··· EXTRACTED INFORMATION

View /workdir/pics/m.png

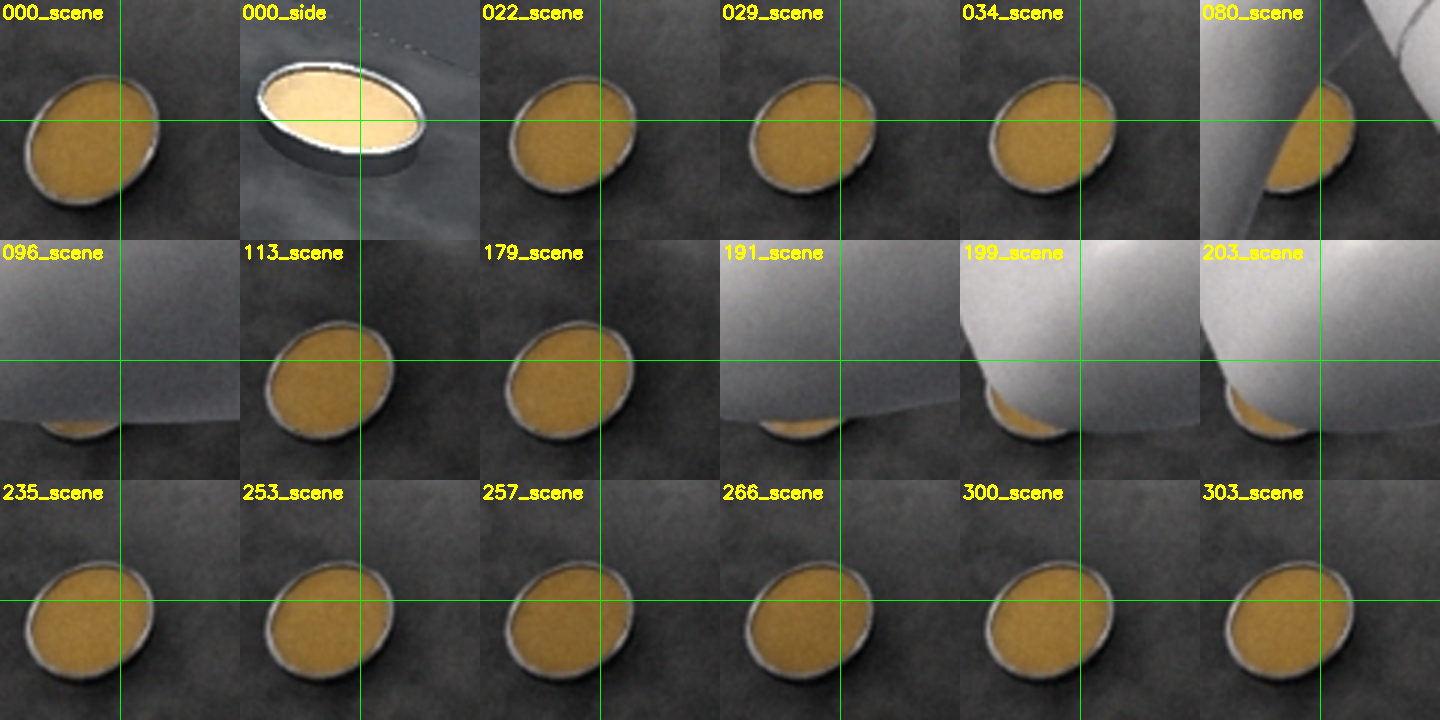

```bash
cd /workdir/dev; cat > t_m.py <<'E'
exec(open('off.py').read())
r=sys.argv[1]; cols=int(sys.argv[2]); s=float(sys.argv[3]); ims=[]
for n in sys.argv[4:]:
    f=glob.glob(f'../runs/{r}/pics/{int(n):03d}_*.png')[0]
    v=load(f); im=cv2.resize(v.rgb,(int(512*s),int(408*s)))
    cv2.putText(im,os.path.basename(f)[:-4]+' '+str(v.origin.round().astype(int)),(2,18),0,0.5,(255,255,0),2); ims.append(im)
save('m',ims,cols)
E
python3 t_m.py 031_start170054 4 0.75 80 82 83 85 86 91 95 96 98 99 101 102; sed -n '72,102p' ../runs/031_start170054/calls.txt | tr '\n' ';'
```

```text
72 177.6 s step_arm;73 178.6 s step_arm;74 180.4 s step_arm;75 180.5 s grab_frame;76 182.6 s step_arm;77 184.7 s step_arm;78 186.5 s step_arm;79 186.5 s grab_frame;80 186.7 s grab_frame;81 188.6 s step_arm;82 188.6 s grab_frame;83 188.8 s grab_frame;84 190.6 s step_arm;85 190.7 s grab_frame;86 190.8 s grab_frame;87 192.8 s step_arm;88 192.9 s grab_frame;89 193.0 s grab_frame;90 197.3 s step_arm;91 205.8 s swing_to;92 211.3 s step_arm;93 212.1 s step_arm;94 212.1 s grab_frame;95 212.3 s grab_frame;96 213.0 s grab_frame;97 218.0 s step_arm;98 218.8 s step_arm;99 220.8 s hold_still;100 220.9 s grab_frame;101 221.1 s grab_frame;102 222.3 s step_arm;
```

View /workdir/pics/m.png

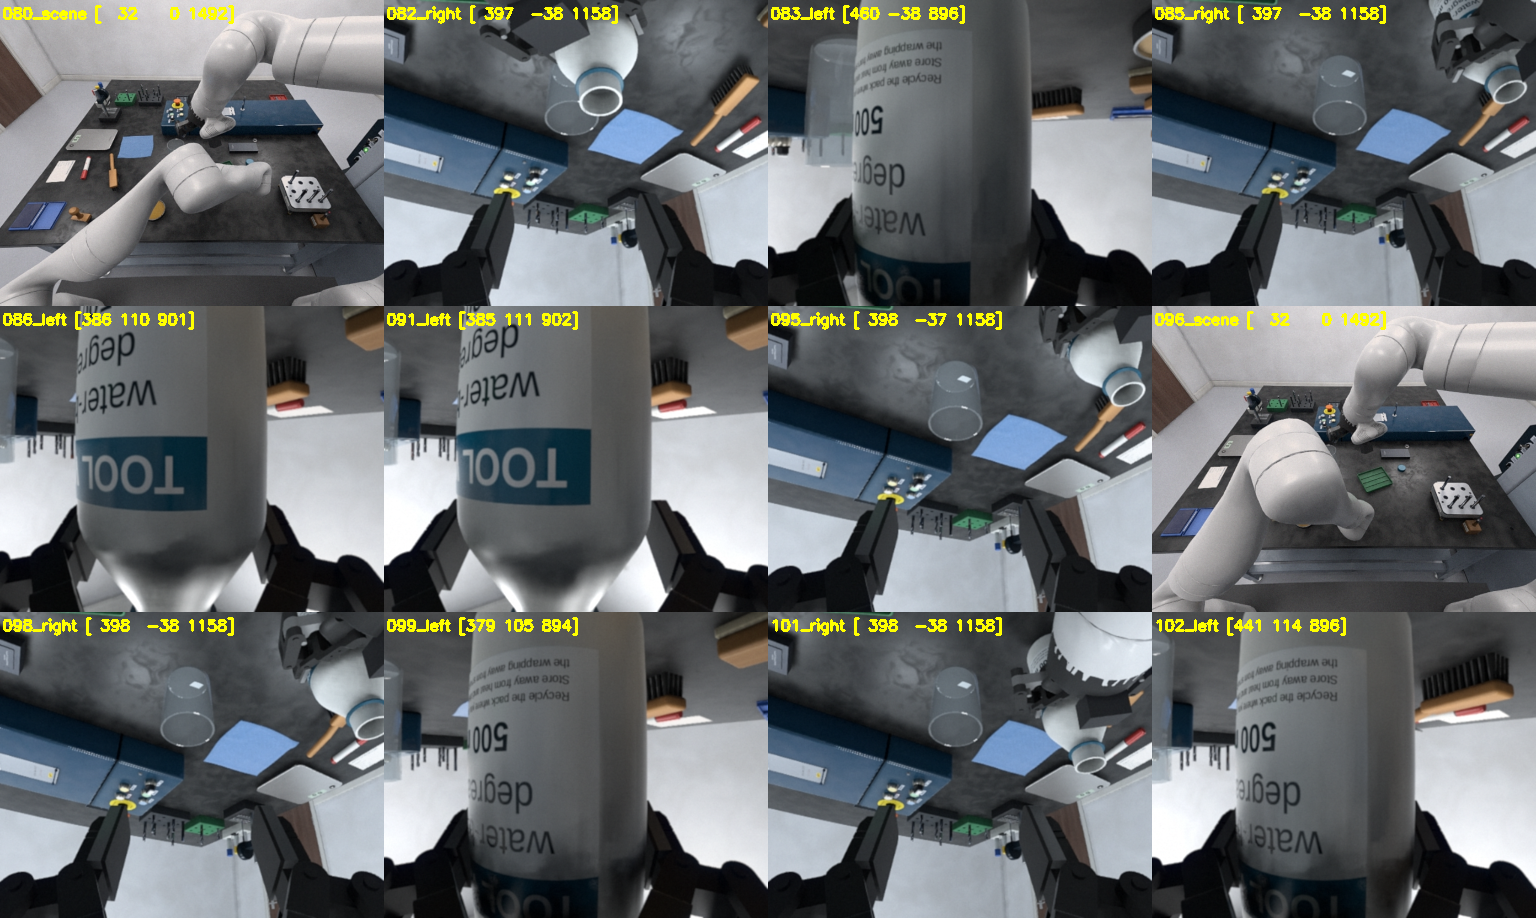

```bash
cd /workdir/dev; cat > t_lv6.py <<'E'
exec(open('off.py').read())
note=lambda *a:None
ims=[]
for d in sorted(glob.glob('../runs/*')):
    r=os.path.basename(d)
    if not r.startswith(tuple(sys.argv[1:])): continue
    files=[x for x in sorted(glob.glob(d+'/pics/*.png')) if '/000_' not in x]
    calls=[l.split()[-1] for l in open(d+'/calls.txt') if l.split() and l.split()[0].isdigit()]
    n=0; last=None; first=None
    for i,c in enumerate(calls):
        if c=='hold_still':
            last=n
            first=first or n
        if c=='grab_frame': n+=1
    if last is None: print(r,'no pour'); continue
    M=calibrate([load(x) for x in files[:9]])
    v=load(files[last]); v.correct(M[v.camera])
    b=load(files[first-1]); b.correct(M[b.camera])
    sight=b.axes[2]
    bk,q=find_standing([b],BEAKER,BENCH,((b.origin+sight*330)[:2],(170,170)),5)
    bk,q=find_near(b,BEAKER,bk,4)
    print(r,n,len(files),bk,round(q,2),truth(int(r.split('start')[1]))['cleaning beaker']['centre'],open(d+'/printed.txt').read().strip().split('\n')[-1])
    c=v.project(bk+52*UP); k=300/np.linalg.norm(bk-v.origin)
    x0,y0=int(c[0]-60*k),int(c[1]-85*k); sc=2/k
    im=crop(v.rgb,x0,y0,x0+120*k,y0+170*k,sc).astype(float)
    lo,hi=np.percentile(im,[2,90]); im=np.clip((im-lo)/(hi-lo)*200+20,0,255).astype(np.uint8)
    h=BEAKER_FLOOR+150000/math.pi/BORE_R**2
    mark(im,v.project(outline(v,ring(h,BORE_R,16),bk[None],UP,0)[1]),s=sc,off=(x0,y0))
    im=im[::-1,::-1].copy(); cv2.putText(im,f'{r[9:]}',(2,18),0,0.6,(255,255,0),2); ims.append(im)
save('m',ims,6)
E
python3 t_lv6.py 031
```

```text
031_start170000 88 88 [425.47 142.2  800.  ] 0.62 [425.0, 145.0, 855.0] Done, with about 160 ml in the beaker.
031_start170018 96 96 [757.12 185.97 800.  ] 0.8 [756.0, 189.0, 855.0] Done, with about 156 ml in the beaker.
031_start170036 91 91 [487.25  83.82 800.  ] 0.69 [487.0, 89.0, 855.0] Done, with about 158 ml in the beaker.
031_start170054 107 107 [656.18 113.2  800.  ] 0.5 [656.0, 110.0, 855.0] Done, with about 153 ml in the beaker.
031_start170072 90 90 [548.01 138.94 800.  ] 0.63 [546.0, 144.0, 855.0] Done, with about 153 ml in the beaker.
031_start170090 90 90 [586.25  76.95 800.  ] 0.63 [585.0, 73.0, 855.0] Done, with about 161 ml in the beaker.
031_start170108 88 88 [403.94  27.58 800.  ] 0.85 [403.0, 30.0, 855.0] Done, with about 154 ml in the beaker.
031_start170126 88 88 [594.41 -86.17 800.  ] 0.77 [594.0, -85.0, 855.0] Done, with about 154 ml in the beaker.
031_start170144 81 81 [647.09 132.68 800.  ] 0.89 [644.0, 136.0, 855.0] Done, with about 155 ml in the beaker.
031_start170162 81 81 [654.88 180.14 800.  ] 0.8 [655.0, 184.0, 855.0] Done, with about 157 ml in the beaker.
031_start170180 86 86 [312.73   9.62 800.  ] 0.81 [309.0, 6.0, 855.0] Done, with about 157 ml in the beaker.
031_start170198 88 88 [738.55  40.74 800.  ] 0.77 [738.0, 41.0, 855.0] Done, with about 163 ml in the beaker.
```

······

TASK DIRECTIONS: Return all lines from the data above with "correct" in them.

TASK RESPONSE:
    v=load(files[last]); v.correct(M[v.camera])
    b=load(files[first-1]); b.correct(M[b.camera])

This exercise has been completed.